Intel’s World‑First 1.8nm Data‑Center CPU Packs 288 Cores – A Performance Leap
Intel unveiled the world’s first 1.8nm data‑center CPU, the Xeon 6+ with 288 cores, leveraging RibbonFET, PowerVia and 3D chiplet stacking to achieve up to 2.26× higher performance and 55% better performance‑per‑watt than the previous generation, while adding SGX/TDX security and a 200 GbE Ethernet plus a new AI‑focused GPU.
Intel’s 1.8nm Data‑Center CPU Breakthrough
At Computex 2026 Intel announced the first 1.8nm (18A) data‑center processor, the Xeon 6+ (code‑named Clearwater Forest), paired with a new Ethernet solution (E835) and an AI‑oriented data‑center GPU (Crescent Island).
1. Data‑Center Performance Ceiling
Previous CPUs either had few cores with weak compute or many cores with prohibitive power consumption. Intel’s Xeon 6+ addresses both by shrinking the process, stacking the die, and increasing core count while cutting power.
2. 1.8nm Process Innovations
RibbonFET (surround‑gate transistor) : replaces planar transistors with a 3‑D ring‑shaped gate, allowing more transistors per area, faster switching and lower leakage. Claimed gain: same power → 4 % performance increase; same performance → 10 % power reduction.
PowerVia (back‑side power delivery) : moves power routing to the backside of the chip, separating it from signal routing. This halves internal latency and improves energy efficiency by 23 %.
3. 3D Chiplet Stacking Architecture
To fit 288 cores on a “nail‑size” die, Intel uses a hybrid Foveros Direct 3D stack combined with EMIB 2.5D interconnect, creating a three‑tier chiplet hierarchy:
Compute layer (top) : 12 compute tiles built on 18A, each containing 24 Darkmont efficiency cores – total 288 cores.
Cache / memory layer (middle) : 3 base tiles on Intel 3 process, providing 576 MiB LLC (5× the previous generation) and a 12‑channel DDR5 controller.
I/O layer (bottom) : 2 I/O tiles on Intel 7 process, offering 96 PCIe 5.0 lanes (64 supporting CXL 2.0) for GPU, NIC and storage connectivity.
The stack uses copper‑to‑copper direct bonding with a 9 µm pitch, ten times faster and lower‑power than traditional packaging, while EMIB bridges enable high‑bandwidth, low‑latency communication across the stack.
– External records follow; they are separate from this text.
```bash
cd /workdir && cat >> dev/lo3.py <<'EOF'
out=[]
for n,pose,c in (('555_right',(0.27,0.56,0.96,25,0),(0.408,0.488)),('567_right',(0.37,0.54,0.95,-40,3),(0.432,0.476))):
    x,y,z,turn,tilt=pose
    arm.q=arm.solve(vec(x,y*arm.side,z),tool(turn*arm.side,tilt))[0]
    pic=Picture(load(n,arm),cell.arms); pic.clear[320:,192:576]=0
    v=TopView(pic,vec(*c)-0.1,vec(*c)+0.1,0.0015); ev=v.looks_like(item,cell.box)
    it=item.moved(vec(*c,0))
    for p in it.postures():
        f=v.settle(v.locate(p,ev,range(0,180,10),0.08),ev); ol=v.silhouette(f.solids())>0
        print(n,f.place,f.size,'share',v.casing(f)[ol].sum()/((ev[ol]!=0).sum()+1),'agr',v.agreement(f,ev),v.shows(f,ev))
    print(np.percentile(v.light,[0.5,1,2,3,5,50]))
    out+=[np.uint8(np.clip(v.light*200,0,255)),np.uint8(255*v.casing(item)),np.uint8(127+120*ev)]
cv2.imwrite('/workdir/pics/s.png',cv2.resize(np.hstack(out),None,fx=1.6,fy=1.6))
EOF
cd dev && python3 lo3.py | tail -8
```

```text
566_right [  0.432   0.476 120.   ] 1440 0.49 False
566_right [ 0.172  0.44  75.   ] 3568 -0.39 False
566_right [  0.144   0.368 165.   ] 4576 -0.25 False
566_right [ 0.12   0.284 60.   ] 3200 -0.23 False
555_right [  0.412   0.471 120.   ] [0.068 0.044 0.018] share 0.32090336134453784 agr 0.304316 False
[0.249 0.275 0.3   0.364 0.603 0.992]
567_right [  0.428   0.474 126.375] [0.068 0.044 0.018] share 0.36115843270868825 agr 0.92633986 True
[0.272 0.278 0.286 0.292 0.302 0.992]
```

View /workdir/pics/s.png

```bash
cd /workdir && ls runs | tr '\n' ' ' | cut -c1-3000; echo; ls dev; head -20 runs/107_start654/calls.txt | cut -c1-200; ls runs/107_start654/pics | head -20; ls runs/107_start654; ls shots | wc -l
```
4. Core Specifications and Performance
Core count : 288 cores per socket, 576 cores in dual‑socket servers – the highest core count for an x86 server CPU.
Cache : 576 MiB LLC + 288 MiB L2 cache (total 864 MiB), five times more than the prior generation.
Memory : 12‑channel DDR5‑8000 MT/s, delivering ~50 % higher bandwidth than the previous platform.
PCIe : 96 PCIe 5.0 lanes, 64 CXL 2.0 lanes for extensive expandability.
Benchmarking shows the Xeon 6+ delivers 2.26× overall performance and 1.55× performance‑per‑watt versus the Sierra Forest predecessor, with the same power envelope (330‑450 W) – a 38 % power reduction for equivalent compute. In virtualization, per‑thread performance is 1.3× higher, and cryptographic workloads see a 15× boost over the prior generation and a six‑fold advantage over competing CPUs.
5. Security and Energy‑Efficiency Enhancements
SGX (Software Guard Extensions) : provides a minimal trusted execution environment for data encryption and isolation.
TDX (Trusted Domain Extensions) : encrypts VM memory, enhancing multi‑tenant privacy in cloud workloads.
AET (Application Energy Telemetry) : monitors CPU power in real time, automatically throttling under low load to improve efficiency; full‑load performance‑per‑watt improves by 1.3×.
6. Complementary Ecosystem
Intel pairs the CPU with a “full‑stack” of accessories:
E835 200 GbE Ethernet : up to 200 Gbps bandwidth, configurable for 2×25G, 4×25G, 2×100G or 1×200G; power consumption 28‑47 % lower than rivals, delivering 1.4‑1.9× performance‑per‑watt.
Crescent Island GPU : first Xe3P architecture, optimized for long‑context large models; 480 GB LPDDR memory, 350 W TDP, fan‑cooled for existing data‑center racks; supports FP64 native compute.
Combined, a single Xeon 6+ can match the performance of two prior‑generation CPUs while using 38 % less power, halving server count, space, electricity and operational costs.